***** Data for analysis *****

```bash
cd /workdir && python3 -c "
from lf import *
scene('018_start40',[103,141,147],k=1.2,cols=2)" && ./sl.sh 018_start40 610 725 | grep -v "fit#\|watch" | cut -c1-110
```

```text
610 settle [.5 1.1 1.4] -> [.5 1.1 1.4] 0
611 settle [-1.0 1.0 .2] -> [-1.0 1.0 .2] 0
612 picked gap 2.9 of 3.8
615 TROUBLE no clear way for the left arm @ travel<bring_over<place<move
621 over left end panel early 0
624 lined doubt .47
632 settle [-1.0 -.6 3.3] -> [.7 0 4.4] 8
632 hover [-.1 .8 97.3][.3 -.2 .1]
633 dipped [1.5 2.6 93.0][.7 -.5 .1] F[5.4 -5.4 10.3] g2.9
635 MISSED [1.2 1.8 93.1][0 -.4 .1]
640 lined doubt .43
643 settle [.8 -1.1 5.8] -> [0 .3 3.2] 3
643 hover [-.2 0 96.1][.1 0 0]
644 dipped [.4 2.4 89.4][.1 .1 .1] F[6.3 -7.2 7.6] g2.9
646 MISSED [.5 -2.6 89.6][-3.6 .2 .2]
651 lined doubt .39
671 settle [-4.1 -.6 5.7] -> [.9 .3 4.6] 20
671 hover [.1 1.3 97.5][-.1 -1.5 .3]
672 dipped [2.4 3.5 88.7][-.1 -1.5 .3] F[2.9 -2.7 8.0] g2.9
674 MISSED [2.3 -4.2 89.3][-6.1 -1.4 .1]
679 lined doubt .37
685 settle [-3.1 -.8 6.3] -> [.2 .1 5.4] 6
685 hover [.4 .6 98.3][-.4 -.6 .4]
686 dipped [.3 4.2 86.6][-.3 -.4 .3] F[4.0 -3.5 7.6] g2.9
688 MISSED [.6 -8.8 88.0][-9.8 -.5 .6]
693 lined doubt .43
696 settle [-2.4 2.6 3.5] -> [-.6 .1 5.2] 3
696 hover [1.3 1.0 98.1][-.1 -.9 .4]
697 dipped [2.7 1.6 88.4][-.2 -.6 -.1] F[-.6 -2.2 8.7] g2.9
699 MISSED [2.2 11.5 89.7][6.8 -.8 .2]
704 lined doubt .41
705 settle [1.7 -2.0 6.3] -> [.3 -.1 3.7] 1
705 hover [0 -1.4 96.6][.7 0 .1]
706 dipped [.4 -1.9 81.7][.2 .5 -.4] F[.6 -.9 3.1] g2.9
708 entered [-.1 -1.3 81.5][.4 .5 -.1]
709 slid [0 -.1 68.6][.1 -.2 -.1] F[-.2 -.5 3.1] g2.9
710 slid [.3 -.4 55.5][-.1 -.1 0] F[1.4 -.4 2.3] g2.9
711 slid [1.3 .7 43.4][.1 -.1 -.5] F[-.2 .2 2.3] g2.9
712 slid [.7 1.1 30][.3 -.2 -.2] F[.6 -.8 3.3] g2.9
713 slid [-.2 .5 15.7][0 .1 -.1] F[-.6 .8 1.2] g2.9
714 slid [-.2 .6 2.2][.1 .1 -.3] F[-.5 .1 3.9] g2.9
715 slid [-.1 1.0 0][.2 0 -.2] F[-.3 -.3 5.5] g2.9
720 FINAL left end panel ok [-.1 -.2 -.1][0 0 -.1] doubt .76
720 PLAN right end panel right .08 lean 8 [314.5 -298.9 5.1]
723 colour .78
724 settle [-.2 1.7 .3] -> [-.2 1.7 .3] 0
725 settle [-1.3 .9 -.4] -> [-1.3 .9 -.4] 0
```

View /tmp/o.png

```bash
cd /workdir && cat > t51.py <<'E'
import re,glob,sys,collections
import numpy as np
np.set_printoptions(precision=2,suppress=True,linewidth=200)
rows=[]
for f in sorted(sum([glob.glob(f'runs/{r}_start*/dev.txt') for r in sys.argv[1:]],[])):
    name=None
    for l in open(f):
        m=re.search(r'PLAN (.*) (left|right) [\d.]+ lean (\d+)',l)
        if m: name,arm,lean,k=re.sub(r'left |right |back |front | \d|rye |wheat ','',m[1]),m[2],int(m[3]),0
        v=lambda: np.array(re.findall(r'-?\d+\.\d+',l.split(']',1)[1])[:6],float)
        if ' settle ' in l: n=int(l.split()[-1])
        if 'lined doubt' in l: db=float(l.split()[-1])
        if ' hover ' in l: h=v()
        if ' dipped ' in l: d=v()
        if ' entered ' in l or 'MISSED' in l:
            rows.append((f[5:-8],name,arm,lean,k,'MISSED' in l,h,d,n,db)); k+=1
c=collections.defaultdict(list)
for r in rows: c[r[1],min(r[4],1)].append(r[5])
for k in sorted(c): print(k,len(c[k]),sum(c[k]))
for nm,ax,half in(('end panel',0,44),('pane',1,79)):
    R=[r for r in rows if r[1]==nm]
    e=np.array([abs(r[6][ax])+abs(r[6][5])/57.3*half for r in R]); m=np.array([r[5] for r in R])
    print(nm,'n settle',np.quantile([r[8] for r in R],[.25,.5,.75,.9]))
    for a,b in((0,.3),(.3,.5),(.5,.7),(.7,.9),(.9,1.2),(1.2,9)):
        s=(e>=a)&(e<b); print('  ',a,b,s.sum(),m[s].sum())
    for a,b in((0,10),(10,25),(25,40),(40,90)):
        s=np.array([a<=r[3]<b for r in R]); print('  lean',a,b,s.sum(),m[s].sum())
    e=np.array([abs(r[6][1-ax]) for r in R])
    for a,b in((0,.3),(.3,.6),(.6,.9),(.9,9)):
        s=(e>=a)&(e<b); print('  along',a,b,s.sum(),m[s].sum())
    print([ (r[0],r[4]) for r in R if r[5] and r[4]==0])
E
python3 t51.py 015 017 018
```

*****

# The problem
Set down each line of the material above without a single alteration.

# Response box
```bash
cd /workdir && python3 -c "
from lf import *
scene('018_start40',[103,141,147],k=1.2,cols=2)" && ./sl.sh 018_start40 610 725 | grep -v "fit#\|watch" | cut -c1-110
```

```text
610 settle [.5 1.1 1.4] -> [.5 1.1 1.4] 0
611 settle [-1.0 1.0 .2] -> [-1.0 1.0 .2] 0
612 picked gap 2.9 of 3.8
615 TROUBLE no clear way for the left arm @ travel<bring_over<place<move
621 over left end panel early 0
624 lined doubt .47
632 settle [-1.0 -.6 3.3] -> [.7 0 4.4] 8
632 hover [-.1 .8 97.3][.3 -.2 .1]
633 dipped [1.5 2.6 93.0][.7 -.5 .1] F[5.4 -5.4 10.3] g2.9
635 MISSED [1.2 1.8 93.1][0 -.4 .1]
640 lined doubt .43
643 settle [.8 -1.1 5.8] -> [0 .3 3.2] 3
643 hover [-.2 0 96.1][.1 0 0]
644 dipped [.4 2.4 89.4][.1 .1 .1] F[6.3 -7.2 7.6] g2.9
646 MISSED [.5 -2.6 89.6][-3.6 .2 .2]
651 lined doubt .39
671 settle [-4.1 -.6 5.7] -> [.9 .3 4.6] 20
671 hover [.1 1.3 97.5][-.1 -1.5 .3]
672 dipped [2.4 3.5 88.7][-.1 -1.5 .3] F[2.9 -2.7 8.0] g2.9
674 MISSED [2.3 -4.2 89.3][-6.1 -1.4 .1]
679 lined doubt .37
685 settle [-3.1 -.8 6.3] -> [.2 .1 5.4] 6
685 hover [.4 .6 98.3][-.4 -.6 .4]
686 dipped [.3 4.2 86.6][-.3 -.4 .3] F[4.0 -3.5 7.6] g2.9
688 MISSED [.6 -8.8 88.0][-9.8 -.5 .6]
693 lined doubt .43
696 settle [-2.4 2.6 3.5] -> [-.6 .1 5.2] 3
696 hover [1.3 1.0 98.1][-.1 -.9 .4]
697 dipped [2.7 1.6 88.4][-.2 -.6 -.1] F[-.6 -2.2 8.7] g2.9
699 MISSED [2.2 11.5 89.7][6.8 -.8 .2]
704 lined doubt .41
705 settle [1.7 -2.0 6.3] -> [.3 -.1 3.7] 1
705 hover [0 -1.4 96.6][.7 0 .1]
706 dipped [.4 -1.9 81.7][.2 .5 -.4] F[.6 -.9 3.1] g2.9
708 entered [-.1 -1.3 81.5][.4 .5 -.1]
709 slid [0 -.1 68.6][.1 -.2 -.1] F[-.2 -.5 3.1] g2.9
710 slid [.3 -.4 55.5][-.1 -.1 0] F[1.4 -.4 2.3] g2.9
711 slid [1.3 .7 43.4][.1 -.1 -.5] F[-.2 .2 2.3] g2.9
712 slid [.7 1.1 30][.3 -.2 -.2] F[.6 -.8 3.3] g2.9
713 slid [-.2 .5 15.7][0 .1 -.1] F[-.6 .8 1.2] g2.9
714 slid [-.2 .6 2.2][.1 .1 -.3] F[-.5 .1 3.9] g2.9
715 slid [-.1 1.0 0][.2 0 -.2] F[-.3 -.3 5.5] g2.9
720 FINAL left end panel ok [-.1 -.2 -.1][0 0 -.1] doubt .76
720 PLAN right end panel right .08 lean 8 [314.5 -298.9 5.1]
723 colour .78
724 settle [-.2 1.7 .3] -> [-.2 1.7 .3] 0
725 settle [-1.3 .9 -.4] -> [-1.3 .9 -.4] 0
```

View /tmp/o.png

```bash
cd /workdir && cat > t51.py <<'E'
import re,glob,sys,collections
import numpy as np
np.set_printoptions(precision=2,suppress=True,linewidth=200)
rows=[]
for f in sorted(sum([glob.glob(f'runs/{r}_start*/dev.txt') for r in sys.argv[1:]],[])):
    name=None
    for l in open(f):
        m=re.search(r'PLAN (.*) (left|right) [\d.]+ lean (\d+)',l)
        if m: name,arm,lean,k=re.sub(r'left |right |back |front | \d|rye |wheat ','',m[1]),m[2],int(m[3]),0
        v=lambda: np.array(re.findall(r'-?\d+\.\d+',l.split(']',1)[1])[:6],float)
        if ' settle ' in l: n=int(l.split()[-1])
        if 'lined doubt' in l: db=float(l.split()[-1])
        if ' hover ' in l: h=v()
        if ' dipped ' in l: d=v()
        if ' entered ' in l or 'MISSED' in l:
            rows.append((f[5:-8],name,arm,lean,k,'MISSED' in l,h,d,n,db)); k+=1
c=collections.defaultdict(list)
for r in rows: c[r[1],min(r[4],1)].append(r[5])
for k in sorted(c): print(k,len(c[k]),sum(c[k]))
for nm,ax,half in(('end panel',0,44),('pane',1,79)):
    R=[r for r in rows if r[1]==nm]
    e=np.array([abs(r[6][ax])+abs(r[6][5])/57.3*half for r in R]); m=np.array([r[5] for r in R])
    print(nm,'n settle',np.quantile([r[8] for r in R],[.25,.5,.75,.9]))
    for a,b in((0,.3),(.3,.5),(.5,.7),(.7,.9),(.9,1.2),(1.2,9)):
        s=(e>=a)&(e<b); print('  ',a,b,s.sum(),m[s].sum())
    for a,b in((0,10),(10,25),(25,40),(40,90)):
        s=np.array([a<=r[3]<b for r in R]); print('  lean',a,b,s.sum(),m[s].sum())
    e=np.array([abs(r[6][1-ax]) for r in R])
    for a,b in((0,.3),(.3,.6),(.6,.9),(.9,9)):
        s=(e>=a)&(e<b); print('  along',a,b,s.sum(),m[s].sum())
    print([ (r[0],r[4]) for r in R if r[5] and r[4]==0])
E
python3 t51.py 015 017 018
```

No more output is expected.